今日から6/15(土)まで開催中の神田藤古堂さんの展示即売会へお邪魔してきました。



・店内の様子

藤原道辰
長船祐定
求めやすい刀は平台に並べてありました


・ミニチュア刀

一通り店内を見渡していると好物の小さなものが…。
早速手に取り見せて頂く事に。
ミニチュアはついつい毎回あると気になってしまいます。
「吉貞」と銘が入っていました。小さいですが登録証も付いています。

刃文もしっかりあります。
面白い、という表現が正しいのか分かりませんが、こうした小さい刀にも刃文がしっかり入っているのはどこか不思議さを感じます。
小刀でなくなぜミニ刀にしたのか。
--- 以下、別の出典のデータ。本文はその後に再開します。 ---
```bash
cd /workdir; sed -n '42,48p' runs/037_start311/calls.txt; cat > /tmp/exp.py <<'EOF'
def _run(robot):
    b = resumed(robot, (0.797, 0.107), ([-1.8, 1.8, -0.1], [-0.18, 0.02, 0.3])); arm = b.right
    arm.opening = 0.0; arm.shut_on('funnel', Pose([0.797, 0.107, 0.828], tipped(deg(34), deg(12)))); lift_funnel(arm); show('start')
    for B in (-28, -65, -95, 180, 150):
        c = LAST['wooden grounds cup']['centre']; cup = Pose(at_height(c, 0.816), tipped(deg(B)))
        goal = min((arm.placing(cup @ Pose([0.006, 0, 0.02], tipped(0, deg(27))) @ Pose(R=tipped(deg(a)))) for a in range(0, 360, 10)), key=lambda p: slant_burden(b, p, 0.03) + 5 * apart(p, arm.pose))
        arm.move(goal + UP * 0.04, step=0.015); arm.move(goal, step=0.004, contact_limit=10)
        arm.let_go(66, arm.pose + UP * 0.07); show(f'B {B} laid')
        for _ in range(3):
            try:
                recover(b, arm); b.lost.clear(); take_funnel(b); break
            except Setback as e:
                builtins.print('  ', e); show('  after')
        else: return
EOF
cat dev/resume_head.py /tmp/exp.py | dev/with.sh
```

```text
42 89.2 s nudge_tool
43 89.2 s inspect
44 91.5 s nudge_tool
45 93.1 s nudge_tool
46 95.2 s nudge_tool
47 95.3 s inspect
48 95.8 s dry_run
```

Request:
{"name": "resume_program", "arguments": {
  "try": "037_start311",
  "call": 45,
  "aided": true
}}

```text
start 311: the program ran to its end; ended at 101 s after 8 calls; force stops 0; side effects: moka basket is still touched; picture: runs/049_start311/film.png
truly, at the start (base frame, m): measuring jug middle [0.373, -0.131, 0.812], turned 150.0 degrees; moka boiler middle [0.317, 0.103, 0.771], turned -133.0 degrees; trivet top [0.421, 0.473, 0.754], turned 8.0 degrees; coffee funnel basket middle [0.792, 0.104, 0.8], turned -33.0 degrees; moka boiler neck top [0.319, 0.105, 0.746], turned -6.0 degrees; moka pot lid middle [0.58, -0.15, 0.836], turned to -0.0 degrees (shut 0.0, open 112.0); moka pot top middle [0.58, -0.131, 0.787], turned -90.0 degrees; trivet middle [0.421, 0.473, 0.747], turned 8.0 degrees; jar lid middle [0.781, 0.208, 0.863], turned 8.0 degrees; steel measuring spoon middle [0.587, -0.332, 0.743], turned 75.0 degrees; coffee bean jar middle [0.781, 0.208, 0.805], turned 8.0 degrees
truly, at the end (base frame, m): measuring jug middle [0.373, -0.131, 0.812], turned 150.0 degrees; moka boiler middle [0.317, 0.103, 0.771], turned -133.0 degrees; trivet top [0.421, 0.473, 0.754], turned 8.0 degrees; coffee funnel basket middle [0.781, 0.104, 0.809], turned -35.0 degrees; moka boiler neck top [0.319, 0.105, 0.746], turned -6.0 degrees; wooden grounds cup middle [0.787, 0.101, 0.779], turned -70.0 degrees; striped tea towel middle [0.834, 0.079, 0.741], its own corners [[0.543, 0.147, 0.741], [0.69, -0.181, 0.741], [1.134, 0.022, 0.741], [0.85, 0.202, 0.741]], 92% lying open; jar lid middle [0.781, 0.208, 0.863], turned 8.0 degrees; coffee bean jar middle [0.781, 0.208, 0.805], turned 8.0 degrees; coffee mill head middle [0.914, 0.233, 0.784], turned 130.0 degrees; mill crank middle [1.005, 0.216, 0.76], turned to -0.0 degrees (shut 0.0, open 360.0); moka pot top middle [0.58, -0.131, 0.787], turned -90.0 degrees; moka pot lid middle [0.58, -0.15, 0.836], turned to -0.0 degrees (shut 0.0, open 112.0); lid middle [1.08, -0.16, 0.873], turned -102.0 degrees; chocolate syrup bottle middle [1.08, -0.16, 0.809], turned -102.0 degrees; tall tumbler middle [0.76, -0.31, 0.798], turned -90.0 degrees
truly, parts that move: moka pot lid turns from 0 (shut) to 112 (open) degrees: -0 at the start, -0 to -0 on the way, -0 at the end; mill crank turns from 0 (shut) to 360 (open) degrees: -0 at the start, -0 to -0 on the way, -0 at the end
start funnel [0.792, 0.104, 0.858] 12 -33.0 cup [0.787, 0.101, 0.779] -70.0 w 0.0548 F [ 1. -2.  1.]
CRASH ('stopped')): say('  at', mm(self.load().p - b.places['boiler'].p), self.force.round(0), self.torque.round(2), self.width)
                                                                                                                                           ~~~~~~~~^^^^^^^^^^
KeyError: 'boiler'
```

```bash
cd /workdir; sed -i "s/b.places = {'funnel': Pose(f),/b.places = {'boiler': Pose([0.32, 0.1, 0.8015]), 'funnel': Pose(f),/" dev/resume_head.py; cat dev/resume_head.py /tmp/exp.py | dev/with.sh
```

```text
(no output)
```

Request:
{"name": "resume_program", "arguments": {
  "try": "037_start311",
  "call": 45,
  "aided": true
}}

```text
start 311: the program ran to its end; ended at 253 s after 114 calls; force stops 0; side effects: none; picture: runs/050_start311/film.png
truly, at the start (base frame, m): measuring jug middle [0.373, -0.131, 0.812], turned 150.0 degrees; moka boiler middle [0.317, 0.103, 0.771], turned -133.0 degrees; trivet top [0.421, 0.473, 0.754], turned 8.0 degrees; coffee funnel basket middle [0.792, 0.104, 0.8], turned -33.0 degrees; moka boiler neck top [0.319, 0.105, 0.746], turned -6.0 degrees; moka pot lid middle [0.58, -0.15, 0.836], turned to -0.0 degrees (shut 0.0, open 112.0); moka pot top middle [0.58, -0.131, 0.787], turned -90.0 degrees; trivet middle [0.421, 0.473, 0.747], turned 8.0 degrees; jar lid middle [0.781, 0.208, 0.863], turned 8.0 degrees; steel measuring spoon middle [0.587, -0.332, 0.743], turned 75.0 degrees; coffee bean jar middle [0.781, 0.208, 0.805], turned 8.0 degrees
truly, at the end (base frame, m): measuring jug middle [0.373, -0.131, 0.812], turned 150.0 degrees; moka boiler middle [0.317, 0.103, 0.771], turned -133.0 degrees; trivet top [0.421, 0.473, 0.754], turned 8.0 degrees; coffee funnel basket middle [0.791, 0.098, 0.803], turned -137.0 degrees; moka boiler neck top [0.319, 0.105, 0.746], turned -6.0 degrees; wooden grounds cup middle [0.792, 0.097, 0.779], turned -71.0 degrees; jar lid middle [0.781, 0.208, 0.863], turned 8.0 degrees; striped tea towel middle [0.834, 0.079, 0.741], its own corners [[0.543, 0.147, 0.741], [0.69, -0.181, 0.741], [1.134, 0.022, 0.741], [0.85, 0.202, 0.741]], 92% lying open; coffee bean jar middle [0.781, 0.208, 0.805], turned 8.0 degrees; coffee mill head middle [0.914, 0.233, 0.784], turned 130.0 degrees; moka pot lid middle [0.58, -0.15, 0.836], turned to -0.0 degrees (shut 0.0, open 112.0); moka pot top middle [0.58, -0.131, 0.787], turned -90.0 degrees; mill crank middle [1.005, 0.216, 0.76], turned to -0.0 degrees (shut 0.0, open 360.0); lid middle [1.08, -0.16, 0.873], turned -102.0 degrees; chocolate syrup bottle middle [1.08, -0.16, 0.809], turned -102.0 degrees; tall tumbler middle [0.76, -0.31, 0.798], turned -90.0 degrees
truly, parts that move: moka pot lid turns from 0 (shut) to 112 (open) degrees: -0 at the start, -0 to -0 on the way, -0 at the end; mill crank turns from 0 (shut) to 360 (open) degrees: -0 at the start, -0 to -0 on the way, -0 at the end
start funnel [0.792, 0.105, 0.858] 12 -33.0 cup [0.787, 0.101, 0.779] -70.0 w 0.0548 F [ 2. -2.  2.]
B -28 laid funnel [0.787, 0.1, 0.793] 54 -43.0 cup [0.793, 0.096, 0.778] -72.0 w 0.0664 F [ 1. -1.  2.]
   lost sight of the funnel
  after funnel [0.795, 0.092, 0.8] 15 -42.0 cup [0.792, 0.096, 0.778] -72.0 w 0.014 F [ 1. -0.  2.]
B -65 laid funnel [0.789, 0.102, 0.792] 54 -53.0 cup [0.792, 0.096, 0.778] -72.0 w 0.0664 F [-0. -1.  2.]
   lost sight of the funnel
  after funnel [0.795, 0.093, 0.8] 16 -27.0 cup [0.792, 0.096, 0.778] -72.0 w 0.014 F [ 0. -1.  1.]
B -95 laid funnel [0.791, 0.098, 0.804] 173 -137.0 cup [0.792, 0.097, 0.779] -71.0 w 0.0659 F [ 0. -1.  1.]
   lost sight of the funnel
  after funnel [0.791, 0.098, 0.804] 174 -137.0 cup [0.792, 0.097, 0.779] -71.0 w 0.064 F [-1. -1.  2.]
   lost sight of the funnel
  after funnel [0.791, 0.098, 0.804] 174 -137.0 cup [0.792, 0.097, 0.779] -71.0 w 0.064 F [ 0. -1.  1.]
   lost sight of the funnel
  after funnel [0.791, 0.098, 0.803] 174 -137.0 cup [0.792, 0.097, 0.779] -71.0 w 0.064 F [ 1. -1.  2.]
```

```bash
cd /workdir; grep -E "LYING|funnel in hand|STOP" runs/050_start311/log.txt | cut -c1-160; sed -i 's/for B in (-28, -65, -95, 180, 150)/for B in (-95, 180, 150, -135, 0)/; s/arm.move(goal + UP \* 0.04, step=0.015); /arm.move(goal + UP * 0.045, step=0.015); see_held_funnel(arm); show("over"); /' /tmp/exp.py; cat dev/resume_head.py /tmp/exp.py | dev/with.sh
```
人形刀であれば焼き入れする必要はないのにな、など。


・加州行光

次にミニ刀の傍にあった加州行光の脇差に目が持っていかれます。
純粋に良い出来をしていそうな。
南北朝頃の加州刀との事で、確かに先反りが少し加わって寸延びのように伸びた体配はこの時代の縦えば廣光や長谷部などといった刀工と似ているように感じます。

この加州行光、地鉄がとても綺麗でした。
正直加州刀がここまで精美な地鉄をしているとは思わず、変な固定観念は払拭して刀を見るべきと反省。

直刃で鉄に潤いがあり古色溢れる作でした。
光を逃すと意外に鍛え肌がよく見えます。

行光と二字銘がしっかり残っており、茎は一方を大きく面取りしたような典型的な加州茎をしています。
拵は四分一地の金具に草花があしらわれた揃い金具で統一感あり美しい仕上がりになっていました。


・仕込杖

そして心躍った品がこちら。
そう、真ん中の赤いものです。

私自身仕込み杖は映画「座頭市」を見て以来存在は知っていましたが、実物を拝見するのは初です。

一見すると杖ですが…

抜くと刀が。
ハバキなどは無く、そのまま固定されていました。
筒のように密閉性がしっかりとしており、すかすかと抜ける事はありません。

そして何といっても非常に握りやすく作られています。

鞘尻は鉄で出来ており、本来の杖としての役割も充分に果たせそうです。

勿論これを持って電車には乗ってはいけませんが、乗ってもまさか中に刀が入っているとは誰も想像しないでしょう。(※仕込杖に関する保管や持ち運びについては注意が必要で下部に追記)
店主の藤田さんと話をする中で、仕込み杖はどういう時代に登場するのかお聞きしたところ、やはり明治時代の廃刀令後だろうとの事。
刀を表だって所持出来ない時代に尚帯刀したいと考えた人の間で流行ったのかもしれないですね。
日本刀を杖に入れるという発想、最初に思いついた人はその閃きにさぞドーパミンが出ていそうです。

※20240611追記
仕込杖は銃刀法の兼ね合いで、保管される際は拵に納めることなく刀身と鞘を別々で保管する必要があるとの事です。
持ち運びの際も同様に仕込杖に入れて運ばないように注意しましょう。
仕込杖に入った状態では登録証が付いていても銃刀法違反となるようです。
尚、本仕込み杖については白鞘が付帯しているようですので、もし購入された場合は白鞘に入れて保管するようにしましょう。
また伝え聞く所によると、登録審査にあたっては仕込み杖に入っている状態では登録が難しいが、仕込み杖と刀身が別にしてあれば登録はするとの事でした。
こちらにもう少し詳細を書いています。

・終わりに

今回刀装具はあまり展示されておらず、刀がメインでしたが、いくつかは展示されています。
6/15(土)まで神田藤古堂さんで行われていますので、興味ある方は是非行かれてみては如何でしょうか。
日曜日は既に展示会が終わってしまっているので注意が必要です。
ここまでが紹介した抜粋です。